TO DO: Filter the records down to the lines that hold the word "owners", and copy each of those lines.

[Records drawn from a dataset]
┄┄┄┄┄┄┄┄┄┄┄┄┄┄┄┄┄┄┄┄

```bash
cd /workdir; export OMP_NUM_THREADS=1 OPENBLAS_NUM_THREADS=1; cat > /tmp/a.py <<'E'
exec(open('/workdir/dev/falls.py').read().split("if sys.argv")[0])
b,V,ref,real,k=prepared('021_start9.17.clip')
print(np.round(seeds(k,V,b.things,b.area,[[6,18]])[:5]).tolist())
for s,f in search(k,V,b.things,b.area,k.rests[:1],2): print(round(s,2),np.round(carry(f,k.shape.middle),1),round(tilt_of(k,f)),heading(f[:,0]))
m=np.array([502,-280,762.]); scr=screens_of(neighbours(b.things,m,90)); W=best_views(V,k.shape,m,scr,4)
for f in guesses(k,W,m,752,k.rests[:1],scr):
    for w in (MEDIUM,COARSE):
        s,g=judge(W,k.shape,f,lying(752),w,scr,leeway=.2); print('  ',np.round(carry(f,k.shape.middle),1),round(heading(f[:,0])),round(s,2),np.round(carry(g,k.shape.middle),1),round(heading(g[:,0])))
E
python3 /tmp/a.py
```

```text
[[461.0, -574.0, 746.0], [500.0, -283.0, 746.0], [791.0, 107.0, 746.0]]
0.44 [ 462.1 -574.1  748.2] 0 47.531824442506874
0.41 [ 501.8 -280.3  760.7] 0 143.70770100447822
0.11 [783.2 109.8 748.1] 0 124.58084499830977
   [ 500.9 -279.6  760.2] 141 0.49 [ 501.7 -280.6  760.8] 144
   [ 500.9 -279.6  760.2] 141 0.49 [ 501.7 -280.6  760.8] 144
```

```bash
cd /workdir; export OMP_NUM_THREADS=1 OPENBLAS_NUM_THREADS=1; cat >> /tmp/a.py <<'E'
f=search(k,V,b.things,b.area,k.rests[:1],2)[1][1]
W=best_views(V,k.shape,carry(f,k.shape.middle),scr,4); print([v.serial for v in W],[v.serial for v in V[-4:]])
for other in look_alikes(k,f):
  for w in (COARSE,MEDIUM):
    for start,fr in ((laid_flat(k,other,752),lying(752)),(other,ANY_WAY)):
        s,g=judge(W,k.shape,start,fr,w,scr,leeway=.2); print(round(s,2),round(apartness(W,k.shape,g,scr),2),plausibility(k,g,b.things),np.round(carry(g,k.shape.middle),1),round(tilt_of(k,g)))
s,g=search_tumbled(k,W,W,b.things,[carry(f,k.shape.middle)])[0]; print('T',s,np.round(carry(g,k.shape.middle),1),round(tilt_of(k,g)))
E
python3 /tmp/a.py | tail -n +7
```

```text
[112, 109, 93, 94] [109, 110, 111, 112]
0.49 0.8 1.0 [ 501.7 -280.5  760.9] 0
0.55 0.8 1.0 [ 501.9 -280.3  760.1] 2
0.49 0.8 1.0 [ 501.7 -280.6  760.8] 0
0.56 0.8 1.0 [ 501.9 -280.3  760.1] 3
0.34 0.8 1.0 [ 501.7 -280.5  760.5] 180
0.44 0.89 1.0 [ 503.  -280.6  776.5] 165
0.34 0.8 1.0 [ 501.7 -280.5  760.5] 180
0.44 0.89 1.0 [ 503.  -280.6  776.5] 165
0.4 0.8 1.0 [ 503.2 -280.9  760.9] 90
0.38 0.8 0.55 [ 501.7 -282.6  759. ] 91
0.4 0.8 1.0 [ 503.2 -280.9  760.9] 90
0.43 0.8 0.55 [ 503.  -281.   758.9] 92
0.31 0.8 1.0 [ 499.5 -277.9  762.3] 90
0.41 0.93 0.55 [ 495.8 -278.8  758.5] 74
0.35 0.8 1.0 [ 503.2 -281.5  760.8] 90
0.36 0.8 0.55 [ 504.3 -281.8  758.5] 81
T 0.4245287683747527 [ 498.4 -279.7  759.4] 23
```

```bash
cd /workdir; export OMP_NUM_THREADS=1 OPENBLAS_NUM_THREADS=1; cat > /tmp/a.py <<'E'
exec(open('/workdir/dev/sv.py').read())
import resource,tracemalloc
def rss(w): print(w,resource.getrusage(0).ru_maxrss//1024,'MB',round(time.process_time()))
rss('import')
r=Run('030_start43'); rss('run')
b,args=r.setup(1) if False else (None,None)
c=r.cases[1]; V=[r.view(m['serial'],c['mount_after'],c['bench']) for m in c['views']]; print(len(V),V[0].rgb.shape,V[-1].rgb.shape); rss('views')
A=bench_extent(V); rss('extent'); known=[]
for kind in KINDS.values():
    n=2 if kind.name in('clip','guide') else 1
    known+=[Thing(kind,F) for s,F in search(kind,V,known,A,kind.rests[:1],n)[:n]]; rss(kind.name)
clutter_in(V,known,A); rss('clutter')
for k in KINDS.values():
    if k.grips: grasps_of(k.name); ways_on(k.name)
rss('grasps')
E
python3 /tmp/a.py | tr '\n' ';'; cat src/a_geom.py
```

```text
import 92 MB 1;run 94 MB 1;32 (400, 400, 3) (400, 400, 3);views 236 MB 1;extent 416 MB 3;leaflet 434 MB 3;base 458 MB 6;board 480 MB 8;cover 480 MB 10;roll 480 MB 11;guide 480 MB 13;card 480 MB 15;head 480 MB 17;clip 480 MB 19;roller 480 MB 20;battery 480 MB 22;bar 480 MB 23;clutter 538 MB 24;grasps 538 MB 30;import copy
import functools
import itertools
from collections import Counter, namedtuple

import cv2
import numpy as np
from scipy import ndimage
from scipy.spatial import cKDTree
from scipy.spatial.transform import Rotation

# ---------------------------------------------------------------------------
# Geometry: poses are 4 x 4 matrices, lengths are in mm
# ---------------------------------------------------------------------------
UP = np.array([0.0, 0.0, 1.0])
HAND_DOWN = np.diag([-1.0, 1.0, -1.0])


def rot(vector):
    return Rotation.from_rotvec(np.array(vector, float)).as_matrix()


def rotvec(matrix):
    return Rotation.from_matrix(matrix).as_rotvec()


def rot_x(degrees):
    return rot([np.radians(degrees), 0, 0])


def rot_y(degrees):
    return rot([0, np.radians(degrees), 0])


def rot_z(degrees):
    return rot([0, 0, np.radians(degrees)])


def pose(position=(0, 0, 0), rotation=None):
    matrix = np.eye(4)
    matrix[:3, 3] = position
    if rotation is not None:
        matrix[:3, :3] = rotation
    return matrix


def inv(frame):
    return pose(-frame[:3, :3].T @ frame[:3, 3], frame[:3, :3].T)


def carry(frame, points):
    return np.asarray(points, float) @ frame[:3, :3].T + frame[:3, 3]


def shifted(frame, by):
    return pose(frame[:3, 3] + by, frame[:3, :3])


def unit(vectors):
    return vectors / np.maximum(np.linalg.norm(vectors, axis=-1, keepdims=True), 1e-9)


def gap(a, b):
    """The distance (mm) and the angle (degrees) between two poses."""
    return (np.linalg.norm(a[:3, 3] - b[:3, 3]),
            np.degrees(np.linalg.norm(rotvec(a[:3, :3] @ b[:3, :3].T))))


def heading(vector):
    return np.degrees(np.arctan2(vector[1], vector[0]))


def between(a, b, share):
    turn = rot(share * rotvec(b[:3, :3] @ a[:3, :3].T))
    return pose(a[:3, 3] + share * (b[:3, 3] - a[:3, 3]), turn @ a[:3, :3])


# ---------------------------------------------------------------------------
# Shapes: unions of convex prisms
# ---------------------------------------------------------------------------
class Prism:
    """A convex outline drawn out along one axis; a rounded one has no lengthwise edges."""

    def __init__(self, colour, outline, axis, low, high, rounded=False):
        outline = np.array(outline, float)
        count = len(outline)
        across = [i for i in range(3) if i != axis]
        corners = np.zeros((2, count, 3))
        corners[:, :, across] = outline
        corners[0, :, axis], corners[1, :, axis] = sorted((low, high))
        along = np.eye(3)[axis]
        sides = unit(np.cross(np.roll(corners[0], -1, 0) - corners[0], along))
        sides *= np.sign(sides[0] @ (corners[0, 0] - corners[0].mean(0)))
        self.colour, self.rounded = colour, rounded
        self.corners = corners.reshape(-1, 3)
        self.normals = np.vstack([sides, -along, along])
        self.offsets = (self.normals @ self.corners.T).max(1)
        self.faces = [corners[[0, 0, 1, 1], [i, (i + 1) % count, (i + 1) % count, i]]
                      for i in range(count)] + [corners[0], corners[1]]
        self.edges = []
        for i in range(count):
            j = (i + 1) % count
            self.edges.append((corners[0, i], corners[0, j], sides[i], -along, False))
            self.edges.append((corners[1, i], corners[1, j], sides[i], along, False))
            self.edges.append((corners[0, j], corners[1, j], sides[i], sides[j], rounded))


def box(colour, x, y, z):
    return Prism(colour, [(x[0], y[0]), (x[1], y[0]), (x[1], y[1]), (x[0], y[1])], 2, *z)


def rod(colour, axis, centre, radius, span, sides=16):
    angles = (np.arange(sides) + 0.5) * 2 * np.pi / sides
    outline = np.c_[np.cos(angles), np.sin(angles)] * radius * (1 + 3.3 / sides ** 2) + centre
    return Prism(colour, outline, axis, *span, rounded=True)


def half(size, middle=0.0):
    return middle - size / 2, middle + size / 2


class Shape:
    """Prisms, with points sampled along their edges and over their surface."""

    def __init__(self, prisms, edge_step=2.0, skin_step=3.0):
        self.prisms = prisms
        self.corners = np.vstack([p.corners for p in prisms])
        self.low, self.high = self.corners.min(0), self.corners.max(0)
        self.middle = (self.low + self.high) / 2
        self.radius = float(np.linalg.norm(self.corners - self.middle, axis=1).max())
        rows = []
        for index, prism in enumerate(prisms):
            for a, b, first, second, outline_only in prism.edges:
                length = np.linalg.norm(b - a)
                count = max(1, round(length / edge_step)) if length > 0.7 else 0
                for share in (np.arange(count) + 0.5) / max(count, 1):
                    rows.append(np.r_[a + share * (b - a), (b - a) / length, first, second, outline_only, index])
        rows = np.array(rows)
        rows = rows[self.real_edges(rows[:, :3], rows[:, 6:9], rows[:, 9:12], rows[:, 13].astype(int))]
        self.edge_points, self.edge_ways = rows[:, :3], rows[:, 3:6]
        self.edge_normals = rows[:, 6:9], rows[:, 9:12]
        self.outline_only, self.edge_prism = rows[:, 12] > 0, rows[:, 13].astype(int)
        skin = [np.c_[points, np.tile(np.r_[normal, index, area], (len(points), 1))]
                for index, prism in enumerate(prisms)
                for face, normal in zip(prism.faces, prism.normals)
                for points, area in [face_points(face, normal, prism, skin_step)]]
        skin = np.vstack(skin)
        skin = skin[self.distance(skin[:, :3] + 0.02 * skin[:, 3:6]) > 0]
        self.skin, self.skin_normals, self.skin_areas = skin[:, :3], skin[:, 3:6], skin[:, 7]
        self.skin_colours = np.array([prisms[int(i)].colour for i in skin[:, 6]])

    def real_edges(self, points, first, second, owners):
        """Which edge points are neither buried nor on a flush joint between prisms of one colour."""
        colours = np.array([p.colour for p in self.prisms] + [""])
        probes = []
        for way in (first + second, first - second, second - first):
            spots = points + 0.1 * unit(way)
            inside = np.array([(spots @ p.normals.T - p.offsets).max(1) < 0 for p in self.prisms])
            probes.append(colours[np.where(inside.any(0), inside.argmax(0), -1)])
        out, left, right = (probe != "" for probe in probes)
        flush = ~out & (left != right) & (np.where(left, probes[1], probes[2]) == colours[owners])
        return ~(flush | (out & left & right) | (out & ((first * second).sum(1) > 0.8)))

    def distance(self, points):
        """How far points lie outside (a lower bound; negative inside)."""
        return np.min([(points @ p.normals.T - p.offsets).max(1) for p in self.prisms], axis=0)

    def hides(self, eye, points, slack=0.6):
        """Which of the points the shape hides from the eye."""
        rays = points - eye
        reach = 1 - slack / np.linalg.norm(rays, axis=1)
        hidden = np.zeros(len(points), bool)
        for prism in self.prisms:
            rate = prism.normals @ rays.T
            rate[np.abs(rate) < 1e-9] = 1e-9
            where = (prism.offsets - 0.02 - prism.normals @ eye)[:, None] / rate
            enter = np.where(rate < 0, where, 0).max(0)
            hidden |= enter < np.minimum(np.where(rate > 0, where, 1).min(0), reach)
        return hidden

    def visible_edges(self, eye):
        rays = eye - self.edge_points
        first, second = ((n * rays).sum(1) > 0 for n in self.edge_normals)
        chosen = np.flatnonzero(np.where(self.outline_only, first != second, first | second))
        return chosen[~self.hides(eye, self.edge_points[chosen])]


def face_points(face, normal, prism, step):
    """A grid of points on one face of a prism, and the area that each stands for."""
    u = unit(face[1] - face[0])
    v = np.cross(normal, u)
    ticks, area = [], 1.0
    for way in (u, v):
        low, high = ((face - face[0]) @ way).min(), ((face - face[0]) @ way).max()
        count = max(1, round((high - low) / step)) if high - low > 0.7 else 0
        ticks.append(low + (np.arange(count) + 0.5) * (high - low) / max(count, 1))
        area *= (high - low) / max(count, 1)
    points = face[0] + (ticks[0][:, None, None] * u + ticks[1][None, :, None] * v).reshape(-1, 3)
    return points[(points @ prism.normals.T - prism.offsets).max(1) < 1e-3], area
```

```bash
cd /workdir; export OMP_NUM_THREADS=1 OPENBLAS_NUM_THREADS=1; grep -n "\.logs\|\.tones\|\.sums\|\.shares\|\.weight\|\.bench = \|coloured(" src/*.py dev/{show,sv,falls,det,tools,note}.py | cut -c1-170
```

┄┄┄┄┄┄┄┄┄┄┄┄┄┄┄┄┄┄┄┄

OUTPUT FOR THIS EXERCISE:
    def real_edges(self, points, first, second, owners):
        flush = ~out & (left != right) & (np.where(left, probes[1], probes[2]) == colours[owners])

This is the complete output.